Цапель, вместо дальнейших переговоров, перехватив ее еще крепче за талию, повел к ближайшему жилому дому.

– Куда ты меня… – смеялась Елена. – Куда ты меня ведешь? Сумасшедший… У меня осталось всего четверть часа до фонетики…

Первый подъезд, темно-бордовую дверь которого Цапель рванул на себя, оказался заперт.

– А я вот сейчас нагоню на тебя такой крэйзы, что ты поедешь со мной, – страстно целовал ее опять, притянув к себе, Цапель.

– А что такое крэйза? – смеясь, вырывалась она из-под его рук.

Влетев с размаху вместе с ней в другое парадное (какого-то паскудного, с виду – маршальского, дома) и захлопнув за собой дверь, Цапель прижал ее к следующим, уже запертым, внутренним дверям с такой страстью – что от безумных поцелуев и ласк в этом абсолютно темном тесном предбаннике ей показалось, что еще секунда – и его щедро вылепленные великолепные поликлетовы стати, впечатавшиеся в ее тело, сейчас с грохотом выбьют, вместе с ней, дверь.

– Поедешь со мной? – с каким-то безумием шептал Цапель в темноте, прижимая ее к задней двери еще сильнее, поднимая ее за бедра, вскидывая ее на воздух, сажая ее верхом к себе на бедра, и снова отпуская. – Поедешь? – хотя не то что куда-либо ехать, а уже держаться на ногах да и дышать она едва могла от этого его любовного шквала. И если бы он так тесно не прижимал ее, то из-за головокружения давно грохнулась бы на пол.

– Ты поедешь со мной? Поедешь? – поминутно снова и снова переспрашивал Цапель, и снова целовал ее и, лаская ее, еще теснее впечатывал ее во внутреннюю дверь. Дверь – к ее ужасу и стыду – и отворившуюся, в самый неподходящий момент. Вышла оттуда пожилая, на сухожилиях державшаяся пара – старушка в шляпке и дрожащий крючковатый короткий скелет с тростью.
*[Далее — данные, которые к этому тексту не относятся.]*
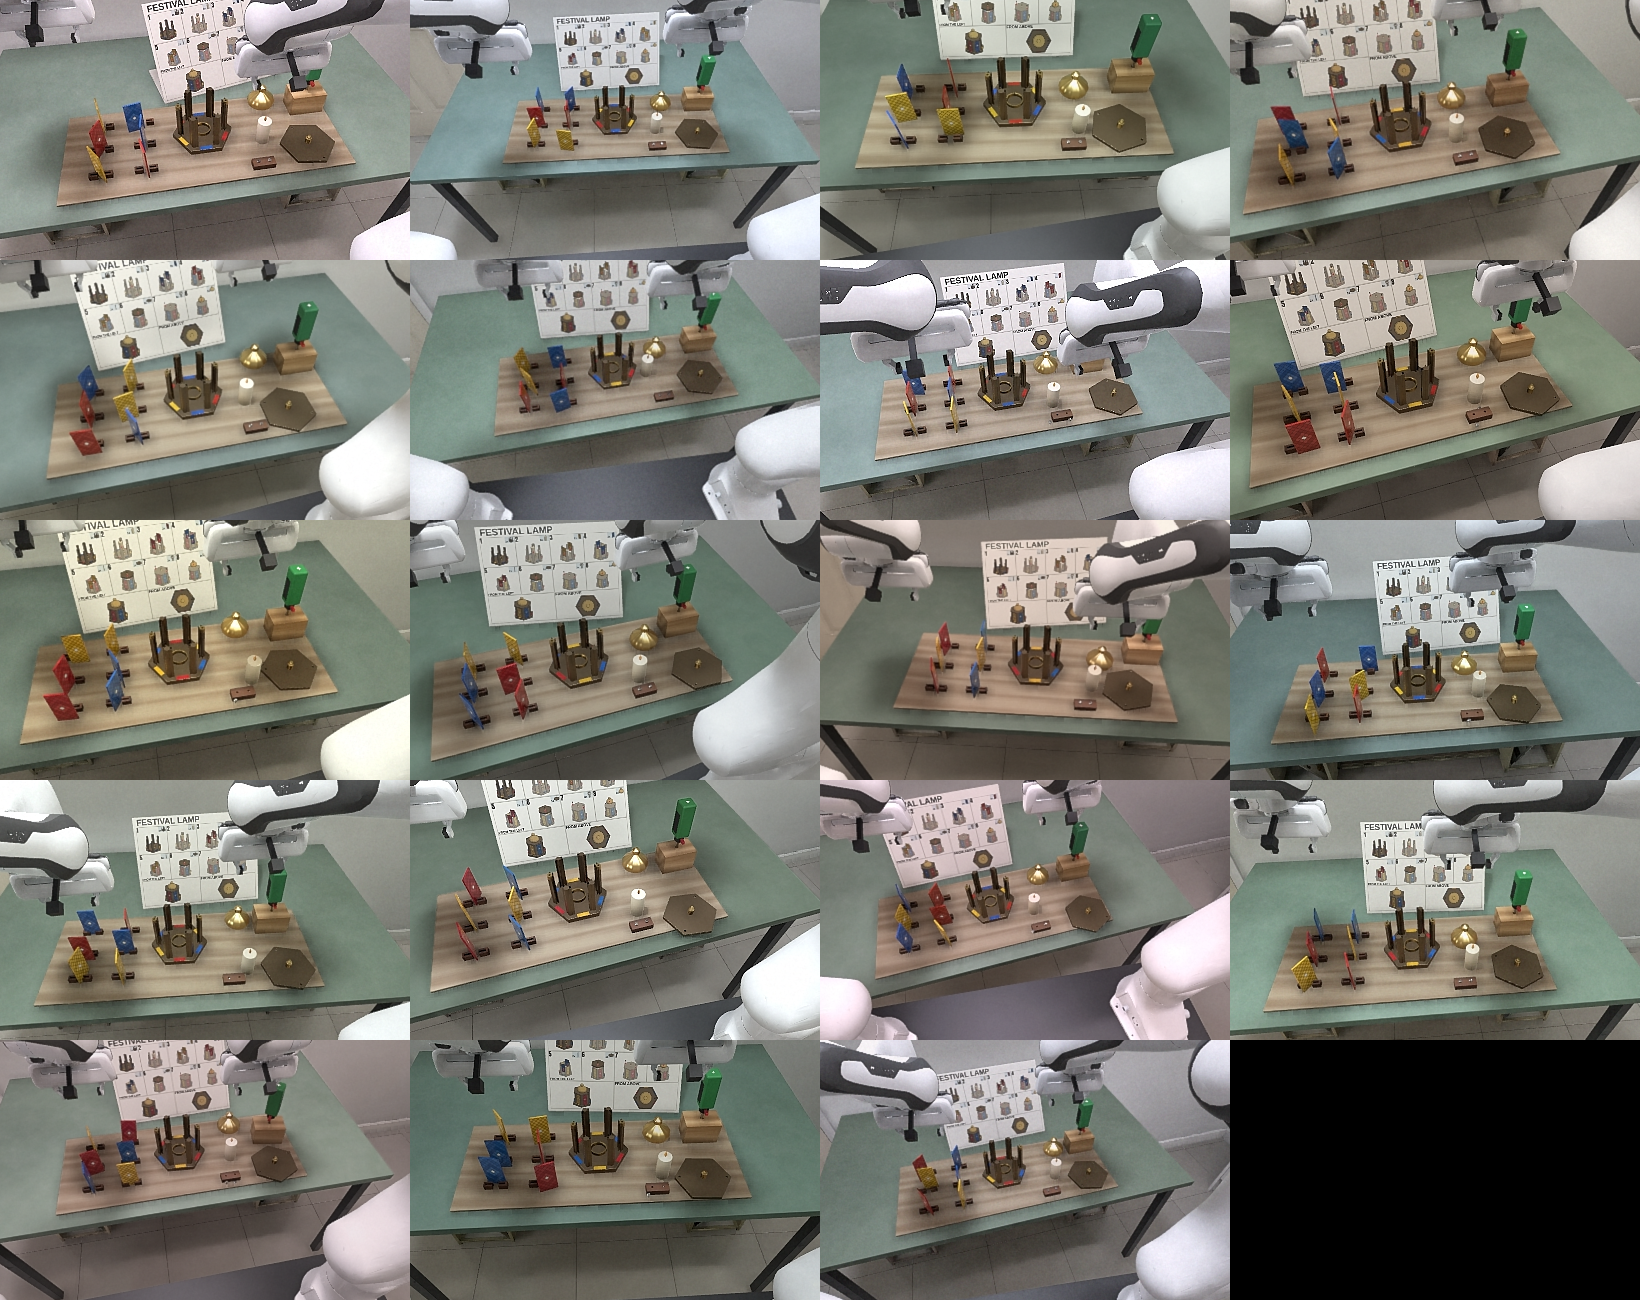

Цапель чуть отступил. Елена, в полуобмороке, механически сделала шаг за ними на улицу из темного парадного и вдохнула морозного воздуха. Свет резал глаза. И голова неприличнейше кружилась.

– Мишенька, я побежала на фонетику, – улыбнулась она, стуча зубами, ёжась и тщетно пытаясь унять дрожь и стряхнуть любовные мурашки, бежавшие по телу.

– Фонетикой могут заниматься только фригиды, по-моему, – злясь, сказал выходя из подъезда Цапель.

И провожать ее не пошел.

Не заходя вечером к себе, на четвертый этаж, Елена, на втором, позвонила в дверь к Ладе – дверь, как всегда нелепейше запела соловьем. Отперла ей мать Лады, рыхлая высокая пожилая флегматичная женщина со всегда беспорядочно взбитыми, недлинными, аккуратно крашенными в шампанское волосами и от природы скорбно опущенными уголками губ – в правой мясистой руке она держала серебряный столовый нож, отблескивавший от безразмерной, развесистой, бальной хрустальной люстры с миллионом трепещущих ромбических висючек (занимавшей ровно половину ужимистой прихожей), и на ходу жирно намазывала сметану на огромный, по диагонали откромсанный, кусок белого хлеба – несомый в левой. Бронзовая ручка двери внутри была тоже перемазана в сметане – открывала, видать, не прерывая гастрономический действ.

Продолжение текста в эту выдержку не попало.